Проблема была в том, что использовать просто свежую траву для лечения глубоких ран было рискованно. Поэтому, думаю, будет лучше использовать именно проверенные средства, скорее всего, в виде высушенных сборов для отваров или уже готовых настоек на спирту.
— Я не знаю, в каком виде это лучше применять, — добавил я. — Но, думаю, нужны именно настойки или высушенные травы для отвара. Чтобы поить его.
Она слушала меня, не перебивая, слегка склонив голову набок.
— Есть, — коротко ответила она, когда я закончил. — Корень змеевика, лист иван-чая, кора ивы. Все это снимает жар и гонит хворь из тела. Но я тебе не дам.
— Почему? — опешил я.
Она повернулась ко мне, и в ее выцветших глазах я увидел вековую усталость и горечь.

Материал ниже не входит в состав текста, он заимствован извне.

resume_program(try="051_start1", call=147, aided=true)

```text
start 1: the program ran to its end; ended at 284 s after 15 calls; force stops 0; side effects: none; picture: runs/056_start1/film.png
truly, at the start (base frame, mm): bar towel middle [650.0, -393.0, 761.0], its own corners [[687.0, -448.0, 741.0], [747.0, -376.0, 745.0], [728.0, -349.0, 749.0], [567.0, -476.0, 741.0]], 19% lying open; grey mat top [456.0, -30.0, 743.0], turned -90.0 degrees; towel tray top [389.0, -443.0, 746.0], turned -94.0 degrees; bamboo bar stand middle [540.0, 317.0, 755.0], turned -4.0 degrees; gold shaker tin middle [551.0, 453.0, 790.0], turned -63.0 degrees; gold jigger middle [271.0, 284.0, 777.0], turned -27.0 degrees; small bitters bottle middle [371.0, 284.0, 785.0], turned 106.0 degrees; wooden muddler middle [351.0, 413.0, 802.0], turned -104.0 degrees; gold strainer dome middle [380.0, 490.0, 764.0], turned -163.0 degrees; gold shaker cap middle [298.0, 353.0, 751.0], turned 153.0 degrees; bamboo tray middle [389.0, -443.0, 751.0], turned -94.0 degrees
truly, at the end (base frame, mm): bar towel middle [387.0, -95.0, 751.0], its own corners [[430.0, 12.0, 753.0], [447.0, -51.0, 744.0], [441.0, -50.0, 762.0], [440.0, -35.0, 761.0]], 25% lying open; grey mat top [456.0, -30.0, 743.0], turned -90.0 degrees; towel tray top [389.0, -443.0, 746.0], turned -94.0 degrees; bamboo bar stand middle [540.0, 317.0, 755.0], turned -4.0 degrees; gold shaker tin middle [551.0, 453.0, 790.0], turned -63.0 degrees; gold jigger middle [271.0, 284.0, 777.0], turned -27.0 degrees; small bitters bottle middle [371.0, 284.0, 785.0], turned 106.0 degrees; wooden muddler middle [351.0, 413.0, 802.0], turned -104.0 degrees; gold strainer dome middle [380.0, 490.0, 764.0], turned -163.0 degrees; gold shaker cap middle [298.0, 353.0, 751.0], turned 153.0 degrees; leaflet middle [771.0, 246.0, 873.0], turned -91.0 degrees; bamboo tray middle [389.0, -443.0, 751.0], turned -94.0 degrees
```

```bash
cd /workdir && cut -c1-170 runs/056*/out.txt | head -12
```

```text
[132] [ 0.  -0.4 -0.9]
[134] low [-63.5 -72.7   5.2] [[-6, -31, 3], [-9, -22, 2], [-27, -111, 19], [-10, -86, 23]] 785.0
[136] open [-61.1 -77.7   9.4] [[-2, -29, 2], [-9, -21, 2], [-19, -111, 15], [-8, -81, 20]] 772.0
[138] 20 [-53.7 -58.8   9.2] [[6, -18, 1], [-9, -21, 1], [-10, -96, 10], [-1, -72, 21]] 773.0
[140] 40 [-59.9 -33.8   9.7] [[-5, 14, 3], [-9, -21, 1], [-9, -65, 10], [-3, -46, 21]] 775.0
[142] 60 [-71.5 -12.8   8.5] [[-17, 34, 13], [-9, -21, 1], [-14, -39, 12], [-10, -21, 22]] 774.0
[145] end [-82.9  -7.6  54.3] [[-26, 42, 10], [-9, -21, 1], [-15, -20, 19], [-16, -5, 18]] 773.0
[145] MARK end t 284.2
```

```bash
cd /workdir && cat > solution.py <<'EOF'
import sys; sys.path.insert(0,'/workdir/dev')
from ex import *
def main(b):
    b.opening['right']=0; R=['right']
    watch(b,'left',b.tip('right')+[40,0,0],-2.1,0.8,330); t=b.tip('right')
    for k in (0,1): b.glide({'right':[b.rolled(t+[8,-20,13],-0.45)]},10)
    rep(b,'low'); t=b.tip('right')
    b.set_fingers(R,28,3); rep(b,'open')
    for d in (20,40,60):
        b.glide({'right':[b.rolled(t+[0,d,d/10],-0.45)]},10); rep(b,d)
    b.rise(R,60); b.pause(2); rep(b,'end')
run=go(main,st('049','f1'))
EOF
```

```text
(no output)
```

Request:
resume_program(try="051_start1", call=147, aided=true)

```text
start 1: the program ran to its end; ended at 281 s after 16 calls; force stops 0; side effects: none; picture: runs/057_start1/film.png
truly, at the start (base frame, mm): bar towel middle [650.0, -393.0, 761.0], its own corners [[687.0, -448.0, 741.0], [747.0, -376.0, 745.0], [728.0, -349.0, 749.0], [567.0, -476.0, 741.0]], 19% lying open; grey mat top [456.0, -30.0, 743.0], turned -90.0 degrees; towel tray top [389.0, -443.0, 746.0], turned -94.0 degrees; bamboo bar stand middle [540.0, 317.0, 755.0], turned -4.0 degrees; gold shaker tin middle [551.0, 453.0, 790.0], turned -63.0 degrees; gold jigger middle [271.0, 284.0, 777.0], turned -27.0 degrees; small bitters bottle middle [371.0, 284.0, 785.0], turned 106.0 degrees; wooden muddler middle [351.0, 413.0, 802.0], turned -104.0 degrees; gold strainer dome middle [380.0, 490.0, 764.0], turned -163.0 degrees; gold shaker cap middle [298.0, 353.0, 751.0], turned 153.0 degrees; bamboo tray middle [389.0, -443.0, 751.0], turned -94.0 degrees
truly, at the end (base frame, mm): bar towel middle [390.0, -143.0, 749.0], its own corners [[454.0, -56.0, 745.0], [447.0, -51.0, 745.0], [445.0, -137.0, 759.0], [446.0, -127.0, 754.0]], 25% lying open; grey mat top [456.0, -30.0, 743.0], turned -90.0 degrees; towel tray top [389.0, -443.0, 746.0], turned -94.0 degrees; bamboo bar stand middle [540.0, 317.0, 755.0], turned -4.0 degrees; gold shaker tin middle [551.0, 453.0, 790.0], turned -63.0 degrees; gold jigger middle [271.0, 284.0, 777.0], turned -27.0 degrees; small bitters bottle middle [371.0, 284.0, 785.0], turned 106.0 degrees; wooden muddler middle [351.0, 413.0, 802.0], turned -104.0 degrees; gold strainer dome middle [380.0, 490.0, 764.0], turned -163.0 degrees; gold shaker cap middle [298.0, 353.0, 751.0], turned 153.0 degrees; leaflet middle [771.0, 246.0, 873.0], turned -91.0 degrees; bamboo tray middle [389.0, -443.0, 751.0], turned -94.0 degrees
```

— Потому что это не поможет, — отрезала она. — Я видела такие раны у людей. У воинов. Глубокие, рваные, куда попала земля и грязь. Даже если зашить, даже если поить их самыми сильными отварами, черная хворь все равно приходит. Рана начинает гноиться, распухает, чернеет. Человек бредит, горит в жару, а потом… умирает. Каждый второй. А то и чаще. Вот — указала она на больного у себя в доме. — гляди на этого. Скоро так же подохнет.